Господи! О чём он пишет?
"...Прости меня, Людочка, прости, доченька. Я виноват перед тобой. Так муторно на душе. Тоскую я по тебе. Но боюсь, что ты не простишь меня. Я уже совсем стал стар. Сильно болею. Чувствую, недолго мне уже осталось землю топтать, и хотелось бы тебя увидеть. Хоть один раз на тебя поглядеть, тогда и умирать можно. Приезжайте. Дом у меня большой. Места всем хватит. Прости своего отца, если можешь. Я буду ждать. Я и завещание на тебя оформил. После моей смерти всё останется тебе. На этом заканчиваю писать. Целую тебя, Людок, и твою Юлечку. Привет Андрею. До свидания. Твой папа".
Ничего мне от него не надо. Жила и дальше жить стану. Когда мне нужна была помощь, его не было рядом со мной. А теперь я выросла, стала сильной. И у меня теперь есть на кого опереться. Андрей и Юлечка для меня - всё. А он... Раз бросил меня, пусть живёт и дальше в своё удовольствие. Мне его помощь теперь ни к чему.

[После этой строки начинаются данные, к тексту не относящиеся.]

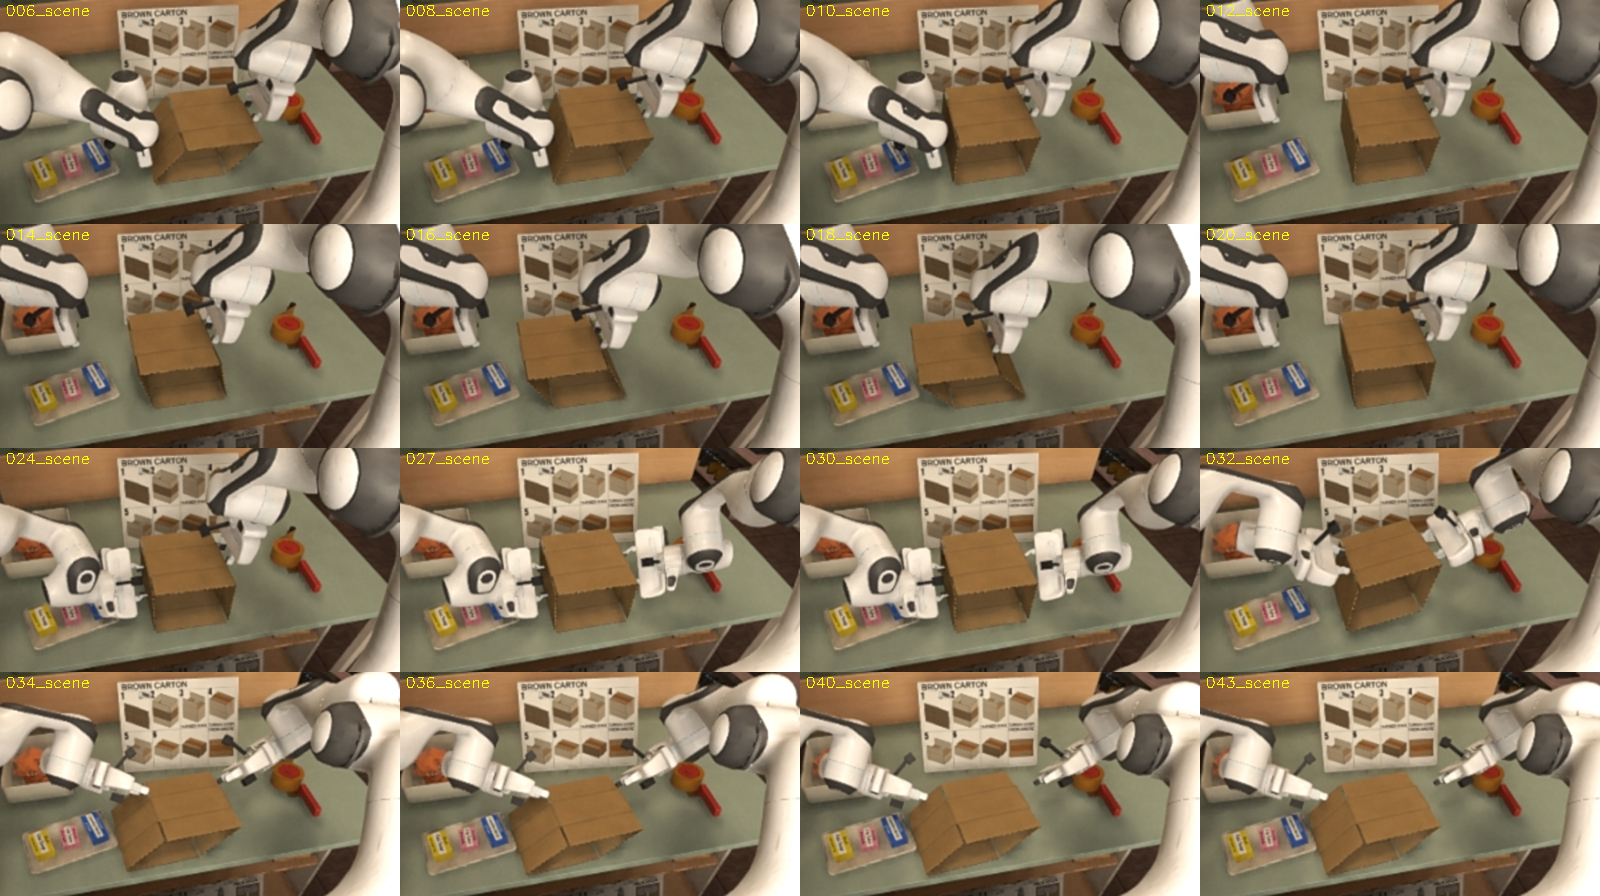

Я свернула письмо, спрятала его в карман и по набережной пошла домой. Мужу я ничего не сказала о послании, а на его замечание о моём плохом настроении просто отмахнулась. Но письмо я всё же не выбросила. Сама не знаю, почему. Однако и отвечать отцу тоже не стала.
Неделю я ходила, словно в воду опушенная. А потом мы уехали в отпуск к родителям Андрея, живущим в Новороссийске. Его родителей я сразу искренне полюбила и считаю их своими.
Как-то отдыхая на пляже, я обратила внимание на игру Андрея с дочерью. Они часто так баловались и дурачились. Но в этот раз в меня словно бес вселился. Их игра напомнила мне моё детство, и я дёрнулась, резко оборвав их смех и забрав дочь. Андрей был неприятно поражен. Он подошёл ко мне и, присев рядом, спокойно спросил:
- Что с тобой происходит в последнее время? Люд, я тебя не узнаю. Ты даже Юльку напугала.
- Прости меня, Андрюша. Простите меня оба, - и заплакала, прижав к себе дочь.
Муж обнял меня, и я рассказала ему о причине своего странного поведения. Мы долго беседовали на берегу, наблюдая, как дочь выкладывала из камешков дворец. В конце концов, мы решили, что написать отцу письмо необходимо. И напишем, когда вернёмся домой.
Однако когда мы вернулись, меня ожидало известие о его смерти. Телеграмма пришла две недели назад. И отца, разумеется, похоронили без меня. Он умер в тот самый день, когда у меня произошёл нервный срыв.
Я не плакала. Но что-то внутри у меня заныло, и я вдруг ощутила невыносимое одиночество. Теперь кроме мужа и дочери у меня никого не оставалось на этом свете. Я потеряла отца во второй раз и теперь навсегда. У меня была возможность увидеть его в последний раз. Но я этого не сделала. И совесть моя с тех пор неспокойна. Нет-нет, да и вспоминаю всё.